En République démocratique du Congo, l'opposition se réjouit déjà que Joseph Kabila ne se représente pas, qu'il renonce à la présidentielle de décembre. Le président congolais a choisi un fidèle parmi les fidèles, son ancien ministre de l'Intérieur pour candidat inattendu de son parti: Emmanuel Ramazani Shadary. Les réactions se multiplient. Reportage.

Peu de temps avant la fermeture, mercredi soir, Emmanuel Ramazani Shadary s'est rendu à la Ceni pour enregistrer sa candidature à la présidentielle du 23 décembre prochain. 

Candidature surprise de dernière minute, il venait d'être désigné comme dauphin du président Joseph Kabila, qui donc ne se représentera pas. Dans la bousculade, le candidat a pu esquisser un début de programme.

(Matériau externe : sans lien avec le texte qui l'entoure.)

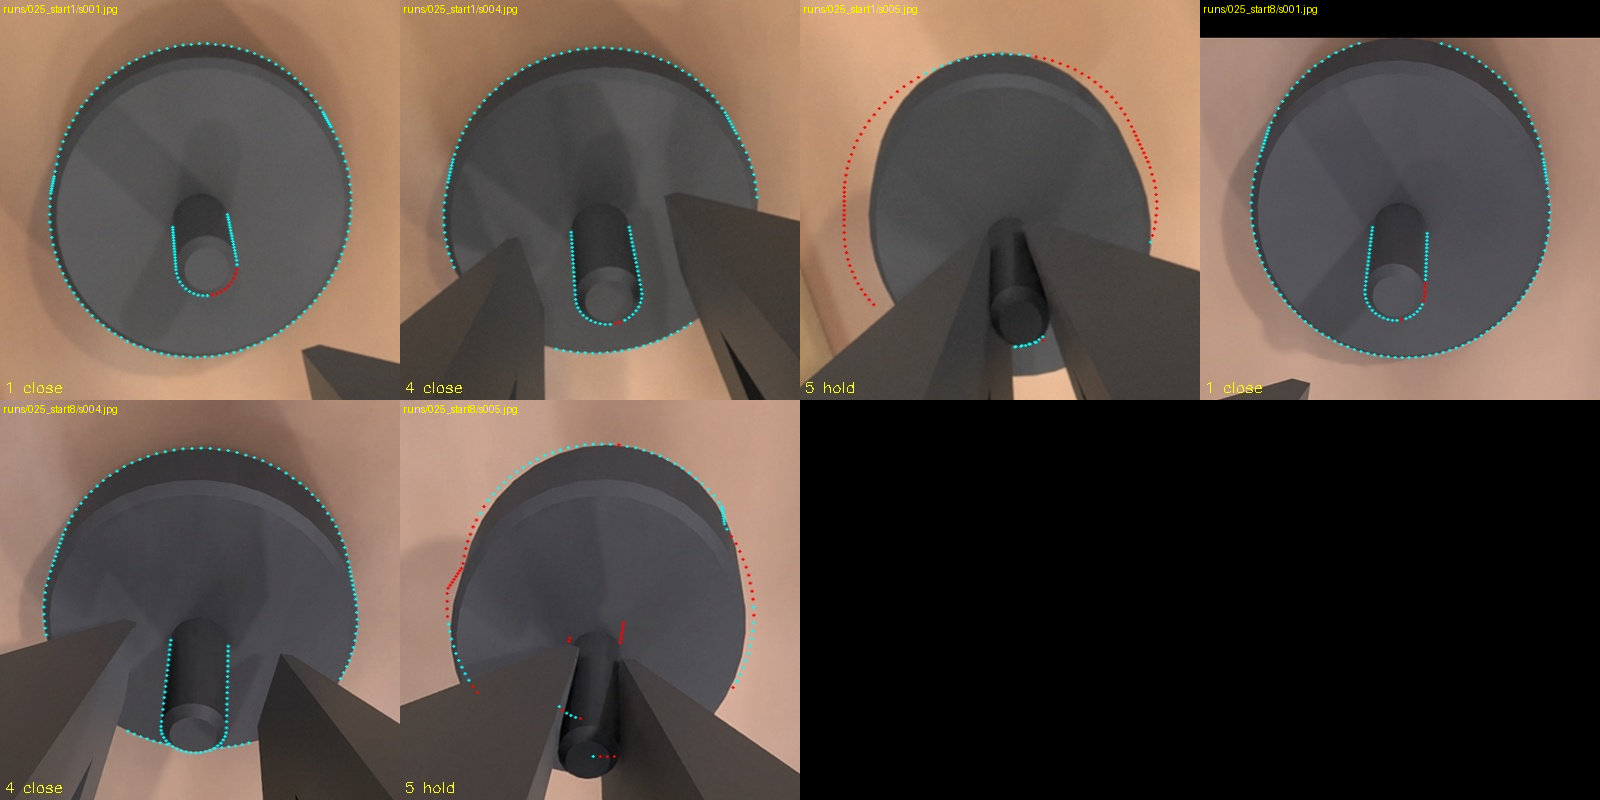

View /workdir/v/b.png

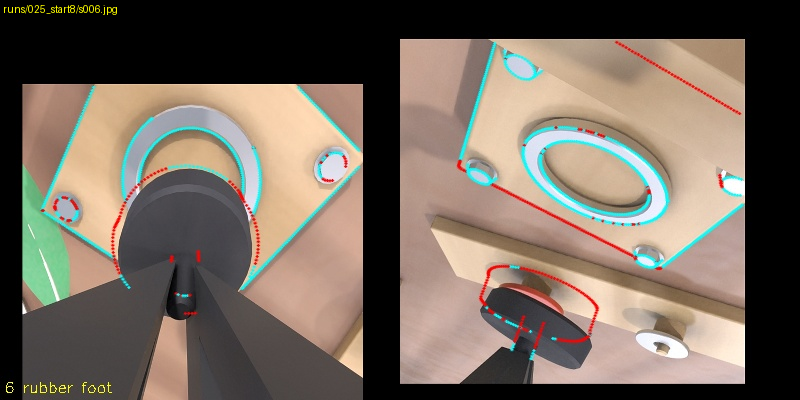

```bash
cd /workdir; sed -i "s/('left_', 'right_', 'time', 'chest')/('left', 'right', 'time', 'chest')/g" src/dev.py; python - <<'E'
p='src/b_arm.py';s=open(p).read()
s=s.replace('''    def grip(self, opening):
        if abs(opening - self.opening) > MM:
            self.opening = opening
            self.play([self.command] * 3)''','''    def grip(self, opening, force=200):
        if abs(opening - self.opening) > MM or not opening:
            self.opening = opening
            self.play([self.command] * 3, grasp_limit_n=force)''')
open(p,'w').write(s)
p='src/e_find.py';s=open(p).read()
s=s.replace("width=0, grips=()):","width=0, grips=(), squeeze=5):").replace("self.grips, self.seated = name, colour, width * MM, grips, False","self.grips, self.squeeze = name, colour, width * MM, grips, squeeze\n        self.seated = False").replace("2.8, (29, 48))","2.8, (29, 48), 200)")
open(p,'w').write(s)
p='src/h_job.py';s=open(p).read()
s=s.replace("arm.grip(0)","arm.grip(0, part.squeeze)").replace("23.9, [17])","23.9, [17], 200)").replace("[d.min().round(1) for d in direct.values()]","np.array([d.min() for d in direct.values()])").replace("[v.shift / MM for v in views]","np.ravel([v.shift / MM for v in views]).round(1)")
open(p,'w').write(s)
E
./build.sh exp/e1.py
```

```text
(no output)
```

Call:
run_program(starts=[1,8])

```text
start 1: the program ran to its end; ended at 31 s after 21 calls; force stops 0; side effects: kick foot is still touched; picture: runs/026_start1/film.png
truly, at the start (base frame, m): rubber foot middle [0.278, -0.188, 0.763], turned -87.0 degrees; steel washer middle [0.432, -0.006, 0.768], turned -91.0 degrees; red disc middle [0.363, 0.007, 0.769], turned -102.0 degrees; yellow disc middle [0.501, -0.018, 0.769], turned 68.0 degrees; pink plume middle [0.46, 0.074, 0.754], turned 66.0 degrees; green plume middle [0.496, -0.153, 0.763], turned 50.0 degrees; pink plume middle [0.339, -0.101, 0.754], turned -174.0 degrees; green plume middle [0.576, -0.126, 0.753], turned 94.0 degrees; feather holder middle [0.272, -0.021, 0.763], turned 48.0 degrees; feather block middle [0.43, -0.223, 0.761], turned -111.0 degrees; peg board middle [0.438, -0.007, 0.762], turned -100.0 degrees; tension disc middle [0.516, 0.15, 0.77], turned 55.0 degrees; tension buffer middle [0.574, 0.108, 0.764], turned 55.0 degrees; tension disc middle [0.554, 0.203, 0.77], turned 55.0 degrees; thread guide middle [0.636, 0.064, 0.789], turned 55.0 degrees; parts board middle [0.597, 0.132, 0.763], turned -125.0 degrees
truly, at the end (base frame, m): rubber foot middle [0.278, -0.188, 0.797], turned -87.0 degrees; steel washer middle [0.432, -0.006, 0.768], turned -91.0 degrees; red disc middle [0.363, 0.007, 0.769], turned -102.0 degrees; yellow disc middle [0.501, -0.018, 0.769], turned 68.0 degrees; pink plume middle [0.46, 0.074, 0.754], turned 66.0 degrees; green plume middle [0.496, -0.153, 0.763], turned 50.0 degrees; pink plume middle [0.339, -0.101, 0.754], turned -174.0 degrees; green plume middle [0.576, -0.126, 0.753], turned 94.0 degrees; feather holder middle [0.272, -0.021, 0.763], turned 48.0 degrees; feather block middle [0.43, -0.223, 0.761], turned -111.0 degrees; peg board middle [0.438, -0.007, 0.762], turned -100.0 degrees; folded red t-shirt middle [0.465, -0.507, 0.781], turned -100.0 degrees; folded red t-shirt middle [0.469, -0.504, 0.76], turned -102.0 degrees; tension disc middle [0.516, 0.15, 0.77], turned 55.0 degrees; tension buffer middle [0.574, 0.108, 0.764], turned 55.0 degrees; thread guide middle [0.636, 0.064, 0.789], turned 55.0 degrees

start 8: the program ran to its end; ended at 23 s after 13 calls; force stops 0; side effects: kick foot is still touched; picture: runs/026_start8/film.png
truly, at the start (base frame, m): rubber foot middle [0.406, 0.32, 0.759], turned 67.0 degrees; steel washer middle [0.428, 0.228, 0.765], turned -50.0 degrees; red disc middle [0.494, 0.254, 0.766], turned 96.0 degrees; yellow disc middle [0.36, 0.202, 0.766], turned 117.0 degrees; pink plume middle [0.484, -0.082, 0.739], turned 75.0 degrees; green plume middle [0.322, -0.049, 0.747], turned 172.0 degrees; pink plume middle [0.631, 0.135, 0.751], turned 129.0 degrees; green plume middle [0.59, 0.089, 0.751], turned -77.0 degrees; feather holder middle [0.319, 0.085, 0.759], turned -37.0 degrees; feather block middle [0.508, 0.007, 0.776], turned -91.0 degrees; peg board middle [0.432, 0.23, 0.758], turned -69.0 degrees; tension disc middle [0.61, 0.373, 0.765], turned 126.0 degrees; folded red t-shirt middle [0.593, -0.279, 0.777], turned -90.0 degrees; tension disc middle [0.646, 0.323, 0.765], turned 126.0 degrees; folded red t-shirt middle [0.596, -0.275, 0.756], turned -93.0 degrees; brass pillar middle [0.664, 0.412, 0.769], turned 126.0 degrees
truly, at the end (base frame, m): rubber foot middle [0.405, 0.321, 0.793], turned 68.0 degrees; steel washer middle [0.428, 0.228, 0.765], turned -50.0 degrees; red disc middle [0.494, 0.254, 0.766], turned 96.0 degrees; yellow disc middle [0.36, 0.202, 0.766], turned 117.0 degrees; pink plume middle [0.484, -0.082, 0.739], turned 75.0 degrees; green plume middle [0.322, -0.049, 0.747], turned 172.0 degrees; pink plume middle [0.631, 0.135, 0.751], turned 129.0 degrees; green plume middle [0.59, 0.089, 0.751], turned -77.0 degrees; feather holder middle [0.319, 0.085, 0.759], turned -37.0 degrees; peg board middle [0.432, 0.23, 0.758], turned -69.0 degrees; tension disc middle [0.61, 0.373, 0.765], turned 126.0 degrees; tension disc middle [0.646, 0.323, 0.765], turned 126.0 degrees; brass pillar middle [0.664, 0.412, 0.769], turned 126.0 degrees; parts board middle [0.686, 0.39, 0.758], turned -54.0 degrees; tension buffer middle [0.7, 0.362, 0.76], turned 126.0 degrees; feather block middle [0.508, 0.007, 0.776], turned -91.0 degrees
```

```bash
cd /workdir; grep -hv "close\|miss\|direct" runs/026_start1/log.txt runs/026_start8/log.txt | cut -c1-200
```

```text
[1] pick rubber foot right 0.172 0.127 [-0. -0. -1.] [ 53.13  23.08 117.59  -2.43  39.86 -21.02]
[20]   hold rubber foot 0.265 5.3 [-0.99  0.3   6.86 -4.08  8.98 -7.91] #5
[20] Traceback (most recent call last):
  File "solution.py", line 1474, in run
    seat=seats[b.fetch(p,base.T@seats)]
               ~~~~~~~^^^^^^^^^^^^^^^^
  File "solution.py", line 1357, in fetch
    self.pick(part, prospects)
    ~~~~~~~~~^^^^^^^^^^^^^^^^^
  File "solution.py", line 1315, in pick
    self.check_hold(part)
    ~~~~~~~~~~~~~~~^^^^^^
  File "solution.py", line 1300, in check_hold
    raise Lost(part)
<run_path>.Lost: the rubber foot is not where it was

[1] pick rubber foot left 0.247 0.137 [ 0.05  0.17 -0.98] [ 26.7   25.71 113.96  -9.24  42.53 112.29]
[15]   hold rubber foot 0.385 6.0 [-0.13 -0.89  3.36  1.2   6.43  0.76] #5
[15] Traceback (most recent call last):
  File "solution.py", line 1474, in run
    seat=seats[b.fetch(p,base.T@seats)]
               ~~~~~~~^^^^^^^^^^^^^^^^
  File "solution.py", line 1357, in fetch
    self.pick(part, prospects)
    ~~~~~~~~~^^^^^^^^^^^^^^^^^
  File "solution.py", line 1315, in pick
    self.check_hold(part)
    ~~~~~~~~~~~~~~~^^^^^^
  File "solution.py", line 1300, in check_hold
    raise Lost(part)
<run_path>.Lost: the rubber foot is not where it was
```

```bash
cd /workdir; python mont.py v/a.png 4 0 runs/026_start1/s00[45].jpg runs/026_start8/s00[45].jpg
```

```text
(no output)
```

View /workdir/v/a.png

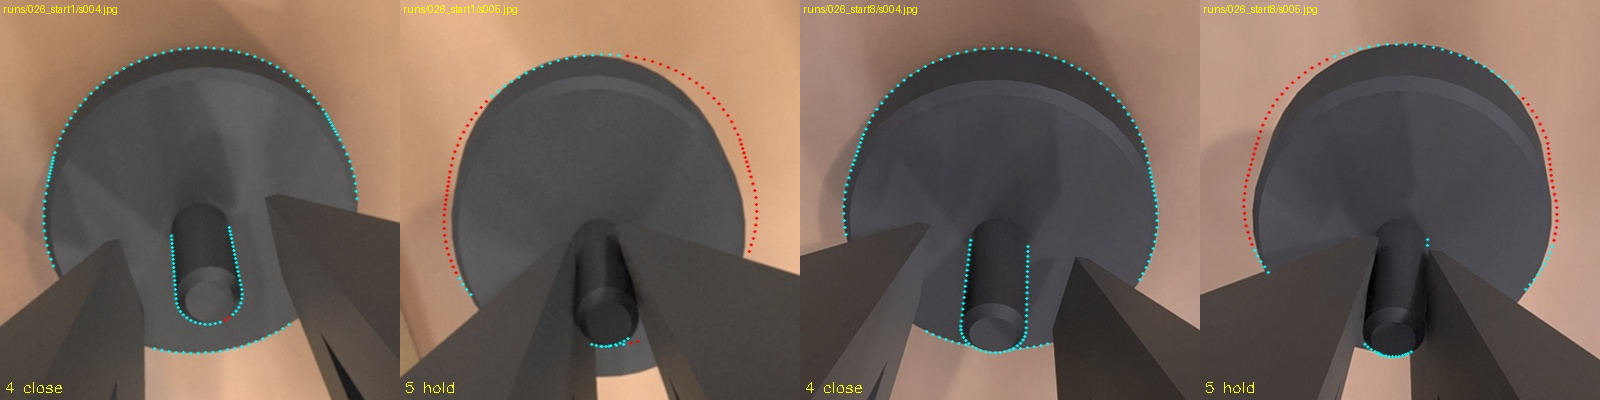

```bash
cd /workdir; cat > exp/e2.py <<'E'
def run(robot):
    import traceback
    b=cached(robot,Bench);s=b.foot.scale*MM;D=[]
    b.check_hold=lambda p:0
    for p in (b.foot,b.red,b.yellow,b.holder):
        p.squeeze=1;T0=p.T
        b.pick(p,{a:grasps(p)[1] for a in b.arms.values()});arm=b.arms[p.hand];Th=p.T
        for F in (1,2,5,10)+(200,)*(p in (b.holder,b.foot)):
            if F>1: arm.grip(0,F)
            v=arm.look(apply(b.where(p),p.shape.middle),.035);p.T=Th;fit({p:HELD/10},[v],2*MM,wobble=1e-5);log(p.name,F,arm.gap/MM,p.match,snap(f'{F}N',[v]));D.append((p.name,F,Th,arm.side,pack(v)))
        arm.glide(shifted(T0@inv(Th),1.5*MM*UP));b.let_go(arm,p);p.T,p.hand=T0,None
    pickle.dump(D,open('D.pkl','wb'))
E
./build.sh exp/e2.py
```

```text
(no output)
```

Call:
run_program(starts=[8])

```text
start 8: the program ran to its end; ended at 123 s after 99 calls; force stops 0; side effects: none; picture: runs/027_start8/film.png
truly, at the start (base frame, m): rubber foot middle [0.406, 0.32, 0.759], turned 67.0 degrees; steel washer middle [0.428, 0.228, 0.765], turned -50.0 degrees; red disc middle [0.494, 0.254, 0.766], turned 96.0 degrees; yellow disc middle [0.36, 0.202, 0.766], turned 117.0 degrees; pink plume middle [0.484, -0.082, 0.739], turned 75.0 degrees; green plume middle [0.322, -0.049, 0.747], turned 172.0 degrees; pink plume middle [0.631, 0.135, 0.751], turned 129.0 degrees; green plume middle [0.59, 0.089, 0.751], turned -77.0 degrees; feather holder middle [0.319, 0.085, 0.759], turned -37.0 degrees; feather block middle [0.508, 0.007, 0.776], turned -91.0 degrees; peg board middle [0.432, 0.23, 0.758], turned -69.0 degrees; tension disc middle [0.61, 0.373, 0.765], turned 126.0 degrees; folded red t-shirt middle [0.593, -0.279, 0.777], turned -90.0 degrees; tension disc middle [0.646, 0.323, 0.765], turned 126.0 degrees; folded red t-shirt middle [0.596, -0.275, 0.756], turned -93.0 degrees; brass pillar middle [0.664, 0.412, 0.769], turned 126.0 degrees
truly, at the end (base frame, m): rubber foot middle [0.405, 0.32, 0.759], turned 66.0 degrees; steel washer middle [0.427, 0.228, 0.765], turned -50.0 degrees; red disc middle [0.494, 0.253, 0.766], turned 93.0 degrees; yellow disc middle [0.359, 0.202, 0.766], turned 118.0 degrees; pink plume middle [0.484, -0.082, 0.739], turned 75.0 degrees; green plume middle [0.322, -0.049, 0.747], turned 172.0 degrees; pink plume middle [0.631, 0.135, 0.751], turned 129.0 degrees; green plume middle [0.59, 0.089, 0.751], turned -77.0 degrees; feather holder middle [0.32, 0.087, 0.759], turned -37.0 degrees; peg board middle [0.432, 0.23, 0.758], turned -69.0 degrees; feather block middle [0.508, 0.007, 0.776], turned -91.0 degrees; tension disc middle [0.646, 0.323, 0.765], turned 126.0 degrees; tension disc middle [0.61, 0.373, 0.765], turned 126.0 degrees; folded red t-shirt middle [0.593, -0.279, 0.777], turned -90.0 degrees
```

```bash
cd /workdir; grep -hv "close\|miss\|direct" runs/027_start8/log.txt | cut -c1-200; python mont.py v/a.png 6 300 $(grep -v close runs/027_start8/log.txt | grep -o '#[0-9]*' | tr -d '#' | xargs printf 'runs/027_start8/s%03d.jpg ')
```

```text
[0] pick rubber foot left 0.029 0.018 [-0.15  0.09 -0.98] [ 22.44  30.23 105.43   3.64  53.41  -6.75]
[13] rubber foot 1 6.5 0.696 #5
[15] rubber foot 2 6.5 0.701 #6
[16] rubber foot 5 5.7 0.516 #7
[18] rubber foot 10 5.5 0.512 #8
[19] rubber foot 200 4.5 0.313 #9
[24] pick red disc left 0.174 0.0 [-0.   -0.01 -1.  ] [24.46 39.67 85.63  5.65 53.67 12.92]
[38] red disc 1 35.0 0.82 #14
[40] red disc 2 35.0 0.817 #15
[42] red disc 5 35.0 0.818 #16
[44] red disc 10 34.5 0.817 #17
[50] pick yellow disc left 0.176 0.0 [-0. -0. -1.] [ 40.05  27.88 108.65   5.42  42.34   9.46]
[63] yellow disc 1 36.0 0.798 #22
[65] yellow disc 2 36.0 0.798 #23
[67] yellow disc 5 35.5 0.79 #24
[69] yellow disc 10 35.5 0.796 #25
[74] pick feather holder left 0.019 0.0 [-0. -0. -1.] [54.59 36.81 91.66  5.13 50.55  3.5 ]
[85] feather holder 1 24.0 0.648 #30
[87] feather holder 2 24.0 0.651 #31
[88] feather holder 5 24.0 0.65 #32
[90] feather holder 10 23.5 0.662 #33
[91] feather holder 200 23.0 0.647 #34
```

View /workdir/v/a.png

"Le Peuple a besoin de la paix, c'est ce que veut le Fond commun pour le Congo. Et le peuple a besoin de la reconstruction, du social, c'est ce que nous allons faire", Emmanuel Ramazani Shadary Candidat à l'élection présidentielle en RDC (PPRD).
 

Fidèle du président sortant

Dans le pays, son nom a surpris car Emmanuel Ramazany Shadary n'était pas une personnalité de premier plan. C'est néanmoins un fidèle du président sortant, ce qui pourrait le desservir dans une ville comme Kinshasa et dans l'ouest du pays.

"Le candidat de la majorité n'a pas autant de chance de pouvoir passer parce que du côté de l'opposition on retrouve des gens qui ont réellement pactisé avec le peuple", Roland Iso, habitant de Kinshasa.

Les opposants politiques voient déjà comme une victoire que Joseph Kabila ne se représente pas. Mais ils insistent maintenant sur la nécessité d'une rupture avec le système.   

"Il s'agit là de la continuation du régime de Kabila", Peter Kazadi, directeur de cabinet adjoint  de l'UDPS. 

Continuation du système

Le mouvement "Ensemble pour le changement" dénonce aussi le système mais pour lui un autre problème se pose car son candidat, Moïse Katumbi, n'a pas pu rentrer au Congo pour s'inscrire dans la compétition.

"Pourquoi Katumbi a été écarté, il n'y avait pas de raison. Le problème est éminemment politique", Jean-Bertrand Ewanga, porte-parole de "Ensemble pour le changement".

Prévu pour le 23 décembre, cette élection présidentielle suscite déjà de nombreux doutes, sur son organisation et sa sincérité. Elle a déjà été reportée deux fois depuis la fin du mandat du président Kabila en décembre 2016.